Field-emission from Cu nanowires. a Schematic of field emission with Cu nanowire. b J–E characteristics of Cu nanowires. c F–N plots obtained from the corresponding J–E curves. d 2D electrostatic field simulations of the Cu nanowires showing field enhancement at the tips

$$J=\frac{{A{\beta ^2}{E^2}}}{\phi }\exp \left( { - \frac{{B{\phi ^{\frac{3}{2}}}}}{{\beta E}}} \right)$$

where J is the current density, E is the electric field, ϕ is the work function, β is the electric field enhancement factor and A and B are constants (A = 1.56 × 10−6 eV, B = 6.83 × 103 V µm−1 eV−3/2).
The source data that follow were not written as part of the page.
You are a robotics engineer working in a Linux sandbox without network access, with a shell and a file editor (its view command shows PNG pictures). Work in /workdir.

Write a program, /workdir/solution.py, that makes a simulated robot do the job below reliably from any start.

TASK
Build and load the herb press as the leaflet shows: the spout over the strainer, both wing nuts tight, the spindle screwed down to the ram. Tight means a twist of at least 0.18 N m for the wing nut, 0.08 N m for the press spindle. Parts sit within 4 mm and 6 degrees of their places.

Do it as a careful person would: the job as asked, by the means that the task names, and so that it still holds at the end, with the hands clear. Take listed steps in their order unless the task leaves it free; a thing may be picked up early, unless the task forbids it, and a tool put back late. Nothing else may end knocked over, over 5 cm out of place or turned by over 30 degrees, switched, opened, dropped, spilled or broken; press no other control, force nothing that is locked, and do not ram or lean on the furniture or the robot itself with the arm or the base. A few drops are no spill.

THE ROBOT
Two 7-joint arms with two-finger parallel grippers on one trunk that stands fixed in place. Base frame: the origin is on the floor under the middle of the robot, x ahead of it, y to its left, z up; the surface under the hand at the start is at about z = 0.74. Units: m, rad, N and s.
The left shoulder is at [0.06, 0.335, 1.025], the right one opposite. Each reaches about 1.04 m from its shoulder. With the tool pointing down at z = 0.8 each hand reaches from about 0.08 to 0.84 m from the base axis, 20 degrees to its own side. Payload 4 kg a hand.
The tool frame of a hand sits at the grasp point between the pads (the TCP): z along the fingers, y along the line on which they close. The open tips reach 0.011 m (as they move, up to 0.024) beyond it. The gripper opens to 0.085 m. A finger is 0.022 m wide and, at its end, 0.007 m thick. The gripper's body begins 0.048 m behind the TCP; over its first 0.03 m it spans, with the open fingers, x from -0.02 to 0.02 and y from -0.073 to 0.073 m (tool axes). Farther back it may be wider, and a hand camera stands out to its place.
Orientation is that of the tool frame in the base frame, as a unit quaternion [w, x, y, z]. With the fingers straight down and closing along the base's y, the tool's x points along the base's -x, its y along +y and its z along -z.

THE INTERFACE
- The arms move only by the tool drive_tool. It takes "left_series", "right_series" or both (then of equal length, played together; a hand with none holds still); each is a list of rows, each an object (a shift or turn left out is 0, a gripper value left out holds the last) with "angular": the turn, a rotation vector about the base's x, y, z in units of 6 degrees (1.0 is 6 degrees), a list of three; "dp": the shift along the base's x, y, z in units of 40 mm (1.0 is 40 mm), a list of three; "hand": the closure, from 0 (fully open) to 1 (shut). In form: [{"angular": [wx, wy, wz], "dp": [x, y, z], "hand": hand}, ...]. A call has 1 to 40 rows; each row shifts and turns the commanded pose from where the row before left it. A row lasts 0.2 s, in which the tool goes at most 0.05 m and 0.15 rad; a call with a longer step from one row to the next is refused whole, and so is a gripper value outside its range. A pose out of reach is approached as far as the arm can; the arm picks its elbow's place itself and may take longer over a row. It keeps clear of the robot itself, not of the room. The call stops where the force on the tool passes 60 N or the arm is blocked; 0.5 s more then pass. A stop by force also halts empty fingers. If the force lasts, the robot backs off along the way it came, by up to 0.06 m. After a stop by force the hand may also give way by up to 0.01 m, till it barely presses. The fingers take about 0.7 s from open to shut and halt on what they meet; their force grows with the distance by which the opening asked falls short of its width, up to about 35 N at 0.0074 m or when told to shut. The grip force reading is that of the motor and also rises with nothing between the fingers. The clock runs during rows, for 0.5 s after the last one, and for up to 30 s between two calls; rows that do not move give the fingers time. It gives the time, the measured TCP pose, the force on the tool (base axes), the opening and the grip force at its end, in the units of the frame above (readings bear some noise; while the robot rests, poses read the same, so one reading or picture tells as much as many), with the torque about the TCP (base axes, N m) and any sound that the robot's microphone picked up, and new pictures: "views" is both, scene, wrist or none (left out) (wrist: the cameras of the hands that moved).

From the F–N curve (Fig. 9c) we estimate a very large field-enhancement factor of ~ 10,855 for the Cu nanowire, indicating their outstanding potential as efficient field-emitters for flat panel displays.

4 Conclusions

This paper presents investigations on the effect of pH on the deposition rate and structural composition of Cu nanowires synthesized in polycarbonate TEM by electrochemical method. The pH of the aqueous citrate bath was varied between 0.8 and 2.8 keeping all other deposition parameters constant. For pH 0.8–1.4, nanowires deposited show incomplete deposition in the pores of the membrane whereas an increase in the length of the nanowires was observed with increase in pH. Corresponding to pH 1.7, the nanowires are densely stacked, vertically aligned and possess an average diameter of 105 nm. Further, on increasing the pH value to 2.8 overdeposition in the form of caps was observed at the top of nanowires. From the EDS spectrum of nanowires synthesized at pH 1.7 the wt.% of copper was found to be 97.9% along with a very little oxygen percentage of around 2.02%. XRD spectra confirmed the face centered cubic crystal system for nanowires synthesized at all pH values. The parameters like crystallite size, strain, lattice stress and energy density were calculated for nanowires obtained at pH 1.7. The analysis was done on the basis of Bragg peak broadening of each diffraction peak. The average value of diameter for nanowires obtained at pH 1.7 was found to be ~ 105 nm using SEM analysis. The crystallite size is found to be ca. 38 nm as calculated from W–H (UDEDM) method. I–V characteristic studies have suggested that nanowires obtained at pH 1.7 showed ohmic behavior whereas that obtained at pH 2.8 represented non- linear IVC due to the formation of copper oxide at pH 2.8. We estimate a very large field-enhancement factor of ~ 10,855 for the Cu nanowire at pH 1.7, indicating their outstanding potential as efficient field-emitters for flat panel displays. This research optimizes the parameters viz. electrolytic composition, pH value, temperature etc. for given TEM pore size to get the best yields for the quality of nanowires. The large field-enhancement factor makes them a potential candidate for their application as field emitters, transparent contacts and interconnects in nanoscale devices.